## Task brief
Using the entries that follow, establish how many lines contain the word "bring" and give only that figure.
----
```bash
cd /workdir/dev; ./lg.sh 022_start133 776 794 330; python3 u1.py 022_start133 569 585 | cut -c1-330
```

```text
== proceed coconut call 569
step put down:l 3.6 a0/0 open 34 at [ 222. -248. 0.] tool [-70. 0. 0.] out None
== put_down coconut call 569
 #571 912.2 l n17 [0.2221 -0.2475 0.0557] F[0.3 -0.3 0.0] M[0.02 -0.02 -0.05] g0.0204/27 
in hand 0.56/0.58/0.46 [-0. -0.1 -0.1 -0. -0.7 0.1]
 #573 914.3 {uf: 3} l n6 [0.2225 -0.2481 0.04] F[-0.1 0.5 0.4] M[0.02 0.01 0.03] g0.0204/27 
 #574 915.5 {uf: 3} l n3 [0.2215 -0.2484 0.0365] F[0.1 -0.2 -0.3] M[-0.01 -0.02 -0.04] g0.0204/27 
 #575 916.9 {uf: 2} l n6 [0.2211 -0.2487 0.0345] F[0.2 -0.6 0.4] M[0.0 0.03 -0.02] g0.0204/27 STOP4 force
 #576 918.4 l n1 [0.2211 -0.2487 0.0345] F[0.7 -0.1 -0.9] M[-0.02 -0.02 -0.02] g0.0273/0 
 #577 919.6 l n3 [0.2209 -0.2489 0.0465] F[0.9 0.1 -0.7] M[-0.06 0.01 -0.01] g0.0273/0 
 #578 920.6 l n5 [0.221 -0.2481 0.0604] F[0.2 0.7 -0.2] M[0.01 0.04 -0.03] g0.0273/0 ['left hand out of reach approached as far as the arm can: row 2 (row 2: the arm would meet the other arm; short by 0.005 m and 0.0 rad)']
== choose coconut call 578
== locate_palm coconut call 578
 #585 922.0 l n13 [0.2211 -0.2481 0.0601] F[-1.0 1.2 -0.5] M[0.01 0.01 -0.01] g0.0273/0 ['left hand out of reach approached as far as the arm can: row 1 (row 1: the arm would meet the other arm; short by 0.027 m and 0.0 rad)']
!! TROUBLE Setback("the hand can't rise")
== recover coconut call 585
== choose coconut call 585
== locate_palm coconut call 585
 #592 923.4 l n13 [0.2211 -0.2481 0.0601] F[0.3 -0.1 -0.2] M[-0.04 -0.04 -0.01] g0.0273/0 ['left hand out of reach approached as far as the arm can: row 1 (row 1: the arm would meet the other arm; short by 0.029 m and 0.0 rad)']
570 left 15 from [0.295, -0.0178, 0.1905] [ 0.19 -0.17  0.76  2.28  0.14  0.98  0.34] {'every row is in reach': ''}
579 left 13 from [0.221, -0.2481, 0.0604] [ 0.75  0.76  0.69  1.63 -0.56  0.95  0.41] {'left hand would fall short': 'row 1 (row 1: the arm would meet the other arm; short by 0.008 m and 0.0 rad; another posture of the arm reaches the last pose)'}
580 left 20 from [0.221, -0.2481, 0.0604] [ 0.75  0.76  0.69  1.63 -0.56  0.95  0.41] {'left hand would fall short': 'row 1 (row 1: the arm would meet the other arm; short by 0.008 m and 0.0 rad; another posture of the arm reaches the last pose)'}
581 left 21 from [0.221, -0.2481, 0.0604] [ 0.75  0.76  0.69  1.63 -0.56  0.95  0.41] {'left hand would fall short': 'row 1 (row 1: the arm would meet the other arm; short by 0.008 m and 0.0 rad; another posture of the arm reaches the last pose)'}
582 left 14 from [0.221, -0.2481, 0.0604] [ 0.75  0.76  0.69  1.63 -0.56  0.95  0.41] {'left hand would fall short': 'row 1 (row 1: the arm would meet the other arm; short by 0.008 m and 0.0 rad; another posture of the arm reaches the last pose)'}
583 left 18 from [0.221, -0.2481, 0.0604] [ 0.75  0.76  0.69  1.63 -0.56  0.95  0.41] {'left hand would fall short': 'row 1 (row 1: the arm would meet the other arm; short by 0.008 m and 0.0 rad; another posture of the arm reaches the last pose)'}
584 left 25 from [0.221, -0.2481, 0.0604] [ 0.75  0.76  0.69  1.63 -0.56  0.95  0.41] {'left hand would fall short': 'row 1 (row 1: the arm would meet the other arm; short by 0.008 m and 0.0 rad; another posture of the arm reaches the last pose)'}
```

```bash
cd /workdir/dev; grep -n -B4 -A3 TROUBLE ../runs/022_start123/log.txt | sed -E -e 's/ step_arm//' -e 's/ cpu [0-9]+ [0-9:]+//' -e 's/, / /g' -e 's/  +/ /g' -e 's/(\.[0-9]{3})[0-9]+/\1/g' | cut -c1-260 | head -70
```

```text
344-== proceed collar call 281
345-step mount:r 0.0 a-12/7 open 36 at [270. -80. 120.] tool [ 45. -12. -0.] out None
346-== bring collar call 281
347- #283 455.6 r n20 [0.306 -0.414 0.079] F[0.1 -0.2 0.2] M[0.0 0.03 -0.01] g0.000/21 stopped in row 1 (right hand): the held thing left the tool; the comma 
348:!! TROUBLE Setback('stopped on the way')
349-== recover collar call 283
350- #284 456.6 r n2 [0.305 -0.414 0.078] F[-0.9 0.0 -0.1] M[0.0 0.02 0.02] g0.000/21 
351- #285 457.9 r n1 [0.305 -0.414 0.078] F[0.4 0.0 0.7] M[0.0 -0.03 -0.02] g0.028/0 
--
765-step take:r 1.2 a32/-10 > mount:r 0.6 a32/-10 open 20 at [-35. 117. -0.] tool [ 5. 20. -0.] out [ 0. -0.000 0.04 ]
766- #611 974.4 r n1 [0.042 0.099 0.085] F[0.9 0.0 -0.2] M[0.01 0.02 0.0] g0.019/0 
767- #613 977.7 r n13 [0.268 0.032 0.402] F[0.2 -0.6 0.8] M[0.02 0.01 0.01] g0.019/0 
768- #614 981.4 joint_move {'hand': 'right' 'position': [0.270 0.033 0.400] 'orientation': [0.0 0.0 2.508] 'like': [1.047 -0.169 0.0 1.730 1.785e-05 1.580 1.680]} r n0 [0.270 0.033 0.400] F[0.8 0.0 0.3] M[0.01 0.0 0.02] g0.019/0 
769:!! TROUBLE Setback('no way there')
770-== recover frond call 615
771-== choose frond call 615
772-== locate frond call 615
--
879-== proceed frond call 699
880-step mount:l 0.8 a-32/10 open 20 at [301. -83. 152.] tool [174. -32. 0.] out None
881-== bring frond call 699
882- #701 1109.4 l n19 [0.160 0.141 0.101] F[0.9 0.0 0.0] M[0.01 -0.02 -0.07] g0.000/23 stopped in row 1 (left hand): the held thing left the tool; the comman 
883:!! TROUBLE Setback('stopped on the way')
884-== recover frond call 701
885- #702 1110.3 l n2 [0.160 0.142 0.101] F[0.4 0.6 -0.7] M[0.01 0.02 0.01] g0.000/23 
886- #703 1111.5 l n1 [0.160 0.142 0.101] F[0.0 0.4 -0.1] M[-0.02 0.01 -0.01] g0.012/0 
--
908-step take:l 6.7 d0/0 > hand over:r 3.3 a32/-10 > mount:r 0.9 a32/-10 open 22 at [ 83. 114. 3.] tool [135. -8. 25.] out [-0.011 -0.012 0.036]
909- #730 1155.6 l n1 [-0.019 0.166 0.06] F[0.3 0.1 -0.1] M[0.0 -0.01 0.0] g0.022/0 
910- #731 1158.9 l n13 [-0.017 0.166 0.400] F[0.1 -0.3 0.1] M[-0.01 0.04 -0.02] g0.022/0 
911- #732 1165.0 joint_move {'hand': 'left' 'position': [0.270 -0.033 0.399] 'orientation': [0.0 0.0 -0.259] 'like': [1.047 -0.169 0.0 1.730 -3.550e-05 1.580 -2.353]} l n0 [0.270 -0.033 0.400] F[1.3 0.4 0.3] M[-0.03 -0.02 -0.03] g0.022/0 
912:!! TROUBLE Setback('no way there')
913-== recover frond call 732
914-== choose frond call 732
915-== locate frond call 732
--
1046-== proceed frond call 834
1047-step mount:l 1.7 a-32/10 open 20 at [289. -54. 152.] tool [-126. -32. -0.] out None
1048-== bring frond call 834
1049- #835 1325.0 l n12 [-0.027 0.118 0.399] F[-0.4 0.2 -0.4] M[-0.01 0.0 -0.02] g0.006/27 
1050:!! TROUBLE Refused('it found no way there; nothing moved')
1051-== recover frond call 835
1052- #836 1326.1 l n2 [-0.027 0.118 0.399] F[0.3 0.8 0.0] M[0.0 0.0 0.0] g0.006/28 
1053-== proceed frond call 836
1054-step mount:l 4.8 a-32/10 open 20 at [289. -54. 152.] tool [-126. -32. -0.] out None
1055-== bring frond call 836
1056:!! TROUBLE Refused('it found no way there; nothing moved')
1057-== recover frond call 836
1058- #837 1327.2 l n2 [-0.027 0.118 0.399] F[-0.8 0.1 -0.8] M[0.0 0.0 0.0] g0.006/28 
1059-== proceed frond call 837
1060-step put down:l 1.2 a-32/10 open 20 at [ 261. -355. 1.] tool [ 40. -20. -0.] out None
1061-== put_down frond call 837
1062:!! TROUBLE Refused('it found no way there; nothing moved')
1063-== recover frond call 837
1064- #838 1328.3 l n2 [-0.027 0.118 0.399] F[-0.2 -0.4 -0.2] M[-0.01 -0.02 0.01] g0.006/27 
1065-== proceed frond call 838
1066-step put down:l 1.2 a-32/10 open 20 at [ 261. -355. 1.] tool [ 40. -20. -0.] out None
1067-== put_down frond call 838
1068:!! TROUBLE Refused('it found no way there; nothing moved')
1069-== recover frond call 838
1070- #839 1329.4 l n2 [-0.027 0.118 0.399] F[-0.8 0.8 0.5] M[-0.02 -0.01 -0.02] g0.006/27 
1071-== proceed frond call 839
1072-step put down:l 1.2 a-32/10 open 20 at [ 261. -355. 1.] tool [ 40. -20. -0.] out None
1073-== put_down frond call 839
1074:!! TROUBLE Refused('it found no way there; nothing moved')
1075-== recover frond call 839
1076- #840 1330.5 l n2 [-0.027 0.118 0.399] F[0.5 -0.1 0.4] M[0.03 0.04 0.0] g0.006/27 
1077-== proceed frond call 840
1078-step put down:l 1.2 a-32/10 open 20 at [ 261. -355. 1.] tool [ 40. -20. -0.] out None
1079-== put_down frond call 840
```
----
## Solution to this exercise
4